French films

Carry on Behind (1975) - film review

  Gerald Thomas Comedystars 2
Summary
The renowned archaeologist Professor Roland Crump arrives at a British caravan site to excavate the remains of a Roman settlement.  He is accompanied by Professor Anna Vooshka, whose unfamiliarity with the English language will lead to many a misunderstanding as they set about uncovering the secrets of the past.  Butcher Fred Ramsden and his buddy Ernie have a different kind of uncovering in mind when they turn up in their caravan.  Their wives think they are on a fishing holiday, and indeed they are, although what they hope to catch are not mackerel but pretty young things with a liking for the older man.  The other holidaymakers include a young couple with an errant wolfhound and an older couple accompanied by their nagging mother-in-law and a Mynah bird that swears like a trooper.  None of the above knows that the camp site is built on an old Roman mine which could collapse at any moment...
Review
Carry on Behind photo
The first of the really bad Carry Ons, Carry on Behind visibly suffers from the loss of the series’ stalwart writer, Talbot Rothwell, and the popular regulars.  Jim Dale had long departed to embrace a more diverse career in film and theatre, Charles Hawtrey had been dropped a few years earlier, Sid James was busy with theatre commitments, and Hattie Jacques and Barbara Windsor were likewise unavailable.  Windor Davies, the star of the popular BBC television sitcom It Ain’t Half Hot Mum, is a poor replacement for Sid James, and producer Peter Rogers’s decision to hire German film star Elke Sommer as the film’s glamorous lead was perhaps not the wisest move.  The fact that Ms Sommer was paid far more than the other Carry On stars did little to endear her to the rest of the cast and she is so obviously the film’s weakest point, saddled with tired language mis-interpretation gags of the "We shall be soon having it off" variety.      

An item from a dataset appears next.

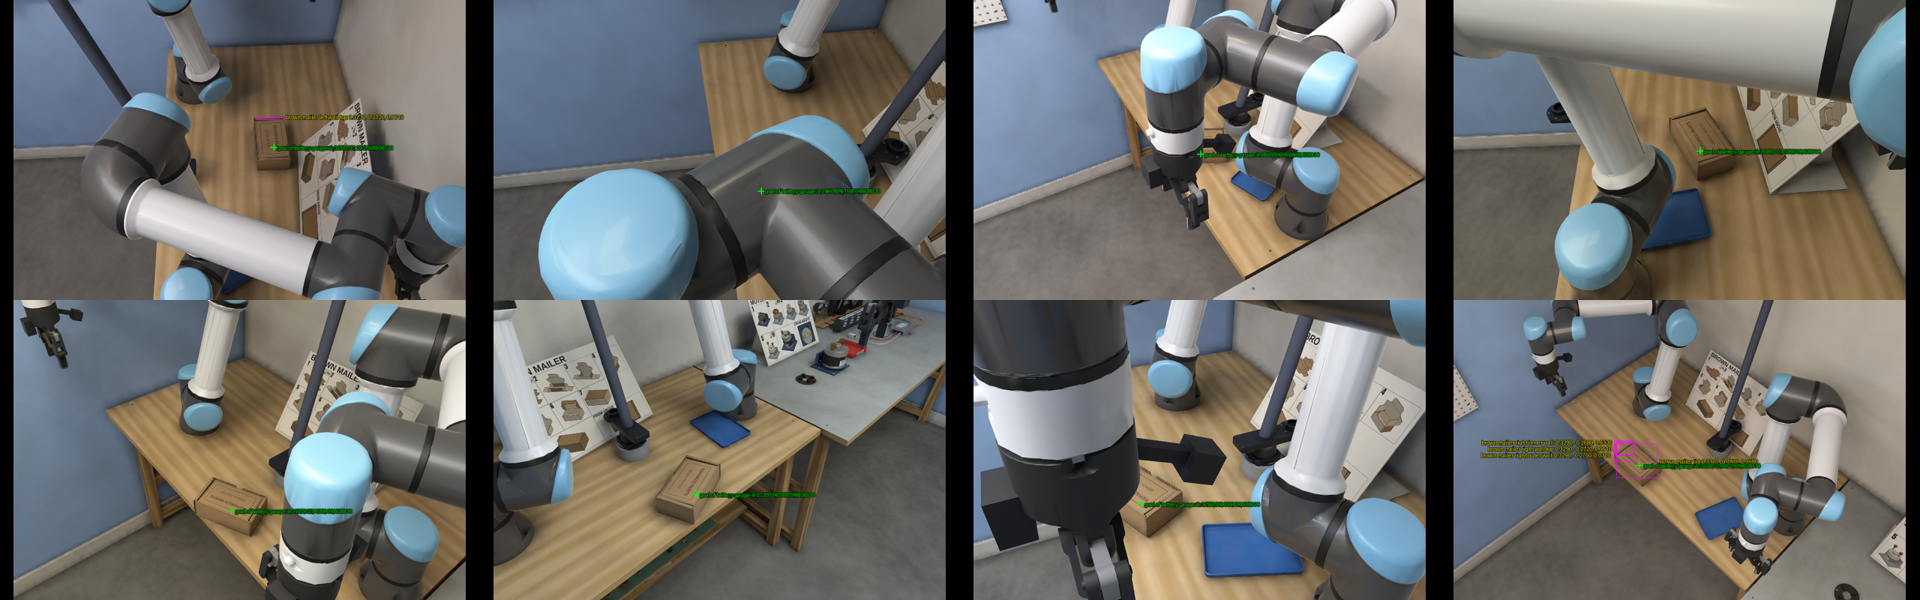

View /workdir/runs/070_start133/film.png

With Talbot Rothwell out of the frame, the task of writing this Carry On fell to Dave Freeman, a prolific screenwriter who had scripted Gerald Thomas’s Bless This House (1972) a few years earlier.  Freeman was considered a safe pair of hands – he had written for the Carry On Christmas specials for television and the spin-off series Carry On Laughing – but his own two Carry On films – Carry On Behind and Carry On Columbus – are regarded as two of the weakest entries in the series. 

This is the first Carry On in which the ensemble cast fails to gel and consequently feels like a badly constructed compilation movie.  This is partly because we miss the old regulars, but mainly because the screenplay is such a mess.  There are one or two good gags and a very poignant scene with Joan Sims and Peter Butterworth (which almost merits a BAFTA), but it is clear that Carry on Behind is just a shoddy rehash of Carry On Camping (1969).  The harmless innuendo of that earlier film is replaced with coarser humour and overt sexual references that make this much less suitable for a family audience.  By this stage, the Carry On films were desperately trying to keep up with other British sex comedies, but as can be seen here they were just falling behind and beginning to scrape the bottom. Surely the Carry Ons couldn’t get any worse than this...?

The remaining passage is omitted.